Surgery, Chemotherapy, and Radiotherapy for Gynaecological Cancer: What Are the Main Complications to Overcome?

Surgery, Chemotherapy, and Radiotherapy for Gynaecological Cancer: What Are the Main Complications to Overcome?

Konstantinos Pantazis (2nd Department of Obstetrics and Gynaecology, Aristotle University of Thessaloniki, Greece), Ioannis Andronikidis (Radiation Oncology Department, Interbalkan Medical Center, Thessaloniki, Greece), Lazaros Nikiforidis (Independent Researcher, Greece), Anne Floquet (Medical Oncology Unit, Institut Bergonie, France) and Konstantinos Dinas (2nd Department of Obstetrics and Gynaecology, Aristotle University of Thessaloniki, Greece)
DOI: 10.4018/978-1-7998-4213-2.ch024

Abstract

Gynaecological oncology treatment yields no fewer complications and side effects than those met in any other oncology field. Patients and clinicians are highly alerted by the ominous diagnosis and sometimes seek for high risk, experimental, or even unproven therapies and are consequently prepared to accept high complication rates that would otherwise be unacceptable. Still, risk reduction remains a high priority.
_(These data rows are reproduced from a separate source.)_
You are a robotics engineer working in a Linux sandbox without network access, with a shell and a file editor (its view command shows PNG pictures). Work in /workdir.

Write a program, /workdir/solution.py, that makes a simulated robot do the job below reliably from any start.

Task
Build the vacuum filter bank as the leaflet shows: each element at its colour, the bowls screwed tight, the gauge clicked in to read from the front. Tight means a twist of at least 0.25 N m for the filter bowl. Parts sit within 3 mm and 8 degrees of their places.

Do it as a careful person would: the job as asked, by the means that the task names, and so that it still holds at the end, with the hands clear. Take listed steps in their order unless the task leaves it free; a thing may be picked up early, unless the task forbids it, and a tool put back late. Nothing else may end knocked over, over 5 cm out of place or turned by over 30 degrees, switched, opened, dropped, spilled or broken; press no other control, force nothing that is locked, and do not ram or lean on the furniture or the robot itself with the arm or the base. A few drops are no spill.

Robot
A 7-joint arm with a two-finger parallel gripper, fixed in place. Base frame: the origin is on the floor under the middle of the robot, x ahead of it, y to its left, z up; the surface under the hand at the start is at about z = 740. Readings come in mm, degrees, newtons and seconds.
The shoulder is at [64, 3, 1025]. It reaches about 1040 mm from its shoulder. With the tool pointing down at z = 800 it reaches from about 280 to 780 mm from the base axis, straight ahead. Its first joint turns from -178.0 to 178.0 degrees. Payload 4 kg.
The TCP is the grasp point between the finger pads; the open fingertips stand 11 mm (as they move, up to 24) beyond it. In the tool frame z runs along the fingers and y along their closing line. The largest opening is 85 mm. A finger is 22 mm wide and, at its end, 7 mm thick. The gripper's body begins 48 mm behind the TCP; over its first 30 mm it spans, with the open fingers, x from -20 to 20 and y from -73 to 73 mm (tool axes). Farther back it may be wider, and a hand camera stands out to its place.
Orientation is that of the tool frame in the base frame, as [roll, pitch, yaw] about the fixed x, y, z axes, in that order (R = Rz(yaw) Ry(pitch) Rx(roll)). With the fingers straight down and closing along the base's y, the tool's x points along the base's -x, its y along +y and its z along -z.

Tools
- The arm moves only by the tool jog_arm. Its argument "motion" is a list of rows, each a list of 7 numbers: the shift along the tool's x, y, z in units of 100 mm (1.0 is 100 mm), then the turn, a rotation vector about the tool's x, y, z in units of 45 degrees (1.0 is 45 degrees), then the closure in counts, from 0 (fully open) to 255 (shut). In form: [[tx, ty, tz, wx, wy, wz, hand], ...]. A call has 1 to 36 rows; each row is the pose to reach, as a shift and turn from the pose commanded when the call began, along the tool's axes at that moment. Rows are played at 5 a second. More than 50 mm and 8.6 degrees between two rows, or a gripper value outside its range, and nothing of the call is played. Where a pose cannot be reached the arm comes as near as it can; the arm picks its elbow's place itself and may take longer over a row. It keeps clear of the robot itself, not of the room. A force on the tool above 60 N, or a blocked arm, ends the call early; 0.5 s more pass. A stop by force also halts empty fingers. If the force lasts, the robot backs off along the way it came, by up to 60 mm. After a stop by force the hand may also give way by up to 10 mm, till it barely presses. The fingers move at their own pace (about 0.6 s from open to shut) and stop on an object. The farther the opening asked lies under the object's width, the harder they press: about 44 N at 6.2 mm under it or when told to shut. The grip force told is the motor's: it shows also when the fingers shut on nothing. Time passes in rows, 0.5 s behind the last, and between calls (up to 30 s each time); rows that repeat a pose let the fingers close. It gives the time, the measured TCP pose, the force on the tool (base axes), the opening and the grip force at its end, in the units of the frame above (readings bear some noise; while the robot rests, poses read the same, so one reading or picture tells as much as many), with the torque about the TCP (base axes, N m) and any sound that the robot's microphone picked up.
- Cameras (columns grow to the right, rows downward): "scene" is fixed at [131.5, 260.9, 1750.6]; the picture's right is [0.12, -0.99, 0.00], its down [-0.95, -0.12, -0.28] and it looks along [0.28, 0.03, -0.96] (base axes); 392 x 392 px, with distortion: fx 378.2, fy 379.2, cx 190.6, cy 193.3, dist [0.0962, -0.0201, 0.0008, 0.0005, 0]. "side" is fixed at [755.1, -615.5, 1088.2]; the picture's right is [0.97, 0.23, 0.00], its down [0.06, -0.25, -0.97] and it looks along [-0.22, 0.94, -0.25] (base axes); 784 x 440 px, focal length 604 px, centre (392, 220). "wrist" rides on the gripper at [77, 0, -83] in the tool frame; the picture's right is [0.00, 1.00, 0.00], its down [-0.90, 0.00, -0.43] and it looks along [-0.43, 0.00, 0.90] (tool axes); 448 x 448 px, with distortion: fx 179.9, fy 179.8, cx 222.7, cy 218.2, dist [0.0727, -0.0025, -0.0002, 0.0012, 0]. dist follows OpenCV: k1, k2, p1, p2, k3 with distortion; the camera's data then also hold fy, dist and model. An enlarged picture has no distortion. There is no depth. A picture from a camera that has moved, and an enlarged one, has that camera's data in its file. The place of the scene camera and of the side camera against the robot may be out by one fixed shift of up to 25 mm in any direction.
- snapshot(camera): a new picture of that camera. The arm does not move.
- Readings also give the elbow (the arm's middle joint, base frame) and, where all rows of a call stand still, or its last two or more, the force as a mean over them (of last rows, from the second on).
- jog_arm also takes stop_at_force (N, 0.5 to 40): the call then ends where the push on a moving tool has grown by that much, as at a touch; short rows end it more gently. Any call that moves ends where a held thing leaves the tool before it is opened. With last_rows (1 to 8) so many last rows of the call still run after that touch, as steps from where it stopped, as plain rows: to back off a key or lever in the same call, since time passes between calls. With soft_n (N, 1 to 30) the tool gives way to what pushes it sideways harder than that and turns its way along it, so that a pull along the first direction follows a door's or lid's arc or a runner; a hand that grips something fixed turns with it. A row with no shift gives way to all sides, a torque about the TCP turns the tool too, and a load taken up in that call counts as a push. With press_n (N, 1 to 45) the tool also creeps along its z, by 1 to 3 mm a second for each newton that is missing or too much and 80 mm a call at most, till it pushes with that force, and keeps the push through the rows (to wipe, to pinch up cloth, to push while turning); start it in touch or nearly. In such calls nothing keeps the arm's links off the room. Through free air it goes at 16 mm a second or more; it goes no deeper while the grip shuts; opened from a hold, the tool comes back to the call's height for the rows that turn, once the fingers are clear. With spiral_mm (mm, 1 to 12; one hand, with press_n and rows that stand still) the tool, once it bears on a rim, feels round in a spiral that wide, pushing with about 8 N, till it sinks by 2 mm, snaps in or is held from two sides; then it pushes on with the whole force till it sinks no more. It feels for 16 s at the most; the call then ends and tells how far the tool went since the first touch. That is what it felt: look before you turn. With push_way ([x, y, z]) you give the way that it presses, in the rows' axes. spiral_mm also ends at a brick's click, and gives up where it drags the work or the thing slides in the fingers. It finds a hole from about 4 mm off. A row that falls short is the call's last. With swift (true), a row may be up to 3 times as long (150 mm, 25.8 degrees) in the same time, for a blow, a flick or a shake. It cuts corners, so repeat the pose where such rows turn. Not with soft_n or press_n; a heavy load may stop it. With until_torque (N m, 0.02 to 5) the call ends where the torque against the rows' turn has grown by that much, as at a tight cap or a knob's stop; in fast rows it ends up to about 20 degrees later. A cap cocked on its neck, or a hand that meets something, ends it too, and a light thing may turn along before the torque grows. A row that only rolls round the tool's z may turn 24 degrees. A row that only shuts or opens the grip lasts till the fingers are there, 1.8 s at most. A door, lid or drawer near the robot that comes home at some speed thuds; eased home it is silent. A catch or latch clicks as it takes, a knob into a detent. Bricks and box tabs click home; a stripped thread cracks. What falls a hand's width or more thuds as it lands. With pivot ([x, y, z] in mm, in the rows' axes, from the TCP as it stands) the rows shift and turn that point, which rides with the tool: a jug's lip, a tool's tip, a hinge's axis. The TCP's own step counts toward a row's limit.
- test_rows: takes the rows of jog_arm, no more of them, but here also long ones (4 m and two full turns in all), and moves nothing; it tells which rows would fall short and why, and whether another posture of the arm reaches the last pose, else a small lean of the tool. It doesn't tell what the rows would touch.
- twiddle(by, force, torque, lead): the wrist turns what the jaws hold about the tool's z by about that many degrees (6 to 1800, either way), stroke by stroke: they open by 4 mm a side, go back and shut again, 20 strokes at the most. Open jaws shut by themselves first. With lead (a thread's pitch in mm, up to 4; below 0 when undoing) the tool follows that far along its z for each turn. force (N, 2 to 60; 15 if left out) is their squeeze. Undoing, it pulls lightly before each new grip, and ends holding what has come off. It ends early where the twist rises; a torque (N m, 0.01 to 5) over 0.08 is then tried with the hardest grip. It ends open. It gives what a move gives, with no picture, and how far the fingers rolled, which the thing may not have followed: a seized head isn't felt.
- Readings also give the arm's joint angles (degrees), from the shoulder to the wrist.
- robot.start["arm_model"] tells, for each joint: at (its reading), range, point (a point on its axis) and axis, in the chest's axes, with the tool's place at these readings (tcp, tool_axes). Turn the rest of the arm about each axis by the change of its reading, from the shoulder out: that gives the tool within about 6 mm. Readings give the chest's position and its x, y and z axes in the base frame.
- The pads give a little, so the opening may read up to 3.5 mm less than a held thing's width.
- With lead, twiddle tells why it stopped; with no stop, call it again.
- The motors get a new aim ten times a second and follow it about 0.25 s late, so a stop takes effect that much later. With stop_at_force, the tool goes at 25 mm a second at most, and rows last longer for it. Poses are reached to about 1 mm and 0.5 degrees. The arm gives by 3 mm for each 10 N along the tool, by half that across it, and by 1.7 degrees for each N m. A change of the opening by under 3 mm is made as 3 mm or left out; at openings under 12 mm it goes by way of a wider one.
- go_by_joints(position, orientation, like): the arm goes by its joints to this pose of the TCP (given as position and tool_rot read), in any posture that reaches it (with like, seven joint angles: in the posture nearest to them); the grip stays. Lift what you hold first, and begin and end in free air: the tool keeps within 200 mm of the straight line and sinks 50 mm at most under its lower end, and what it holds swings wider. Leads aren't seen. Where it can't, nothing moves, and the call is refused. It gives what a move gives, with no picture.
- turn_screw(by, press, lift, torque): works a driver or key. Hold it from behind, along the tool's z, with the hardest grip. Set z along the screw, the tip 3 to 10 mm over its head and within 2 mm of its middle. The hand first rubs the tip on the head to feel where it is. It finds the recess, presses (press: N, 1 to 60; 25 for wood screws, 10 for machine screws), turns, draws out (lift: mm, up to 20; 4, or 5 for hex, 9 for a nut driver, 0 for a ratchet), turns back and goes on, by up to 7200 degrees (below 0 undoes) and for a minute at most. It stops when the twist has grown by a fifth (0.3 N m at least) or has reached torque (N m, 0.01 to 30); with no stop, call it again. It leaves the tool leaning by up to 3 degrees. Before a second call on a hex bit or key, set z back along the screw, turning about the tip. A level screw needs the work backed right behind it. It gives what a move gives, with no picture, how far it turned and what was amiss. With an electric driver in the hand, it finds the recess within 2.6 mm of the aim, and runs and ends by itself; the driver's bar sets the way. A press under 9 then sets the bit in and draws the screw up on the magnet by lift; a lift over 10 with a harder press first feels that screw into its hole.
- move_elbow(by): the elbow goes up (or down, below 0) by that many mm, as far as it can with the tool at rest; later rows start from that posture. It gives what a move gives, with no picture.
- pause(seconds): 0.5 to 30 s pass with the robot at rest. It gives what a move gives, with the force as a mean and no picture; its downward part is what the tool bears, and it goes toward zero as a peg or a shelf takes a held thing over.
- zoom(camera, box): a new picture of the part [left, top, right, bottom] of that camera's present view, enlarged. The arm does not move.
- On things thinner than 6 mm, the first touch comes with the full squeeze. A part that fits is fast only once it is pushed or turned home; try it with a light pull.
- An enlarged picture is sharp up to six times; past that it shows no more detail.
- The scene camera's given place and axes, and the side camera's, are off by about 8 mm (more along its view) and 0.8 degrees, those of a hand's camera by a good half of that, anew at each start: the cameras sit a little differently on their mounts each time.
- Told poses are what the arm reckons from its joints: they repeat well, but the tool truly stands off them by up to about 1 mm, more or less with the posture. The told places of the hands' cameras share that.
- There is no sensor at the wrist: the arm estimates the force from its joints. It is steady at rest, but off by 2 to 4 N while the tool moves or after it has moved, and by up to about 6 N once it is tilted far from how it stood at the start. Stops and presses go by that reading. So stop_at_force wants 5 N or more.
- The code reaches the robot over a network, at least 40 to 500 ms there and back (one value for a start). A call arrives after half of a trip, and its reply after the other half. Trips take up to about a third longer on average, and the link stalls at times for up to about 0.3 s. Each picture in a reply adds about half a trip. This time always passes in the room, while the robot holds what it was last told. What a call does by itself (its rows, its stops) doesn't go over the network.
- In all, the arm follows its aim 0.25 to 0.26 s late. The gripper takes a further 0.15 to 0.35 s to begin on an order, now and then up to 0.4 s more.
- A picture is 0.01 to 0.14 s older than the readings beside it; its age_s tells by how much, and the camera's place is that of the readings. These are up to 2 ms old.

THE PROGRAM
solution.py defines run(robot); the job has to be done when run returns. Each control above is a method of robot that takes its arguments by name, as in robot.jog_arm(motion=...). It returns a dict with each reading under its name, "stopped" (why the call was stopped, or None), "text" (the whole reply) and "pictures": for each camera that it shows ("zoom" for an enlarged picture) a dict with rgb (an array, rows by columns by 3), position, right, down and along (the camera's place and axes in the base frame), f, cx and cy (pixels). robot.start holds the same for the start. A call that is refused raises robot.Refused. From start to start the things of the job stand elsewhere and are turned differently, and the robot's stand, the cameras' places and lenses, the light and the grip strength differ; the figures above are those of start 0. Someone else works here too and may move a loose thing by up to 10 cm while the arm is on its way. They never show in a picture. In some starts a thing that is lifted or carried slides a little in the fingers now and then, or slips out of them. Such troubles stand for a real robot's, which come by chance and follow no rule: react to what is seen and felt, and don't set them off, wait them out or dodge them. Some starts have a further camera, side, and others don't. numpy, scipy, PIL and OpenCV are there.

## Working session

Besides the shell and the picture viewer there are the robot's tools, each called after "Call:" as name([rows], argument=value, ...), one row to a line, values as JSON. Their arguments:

This is achieved by appropriate risk assessment, risk-to-benefit ratio balancing, treatment individualisation, close follow up through all treatment stages, and prompt patient informing and participation in decision making. The chapter aims to summarize the main complications of surgery, chemotherapy, and radiotherapy as well as the main ways to overcome them.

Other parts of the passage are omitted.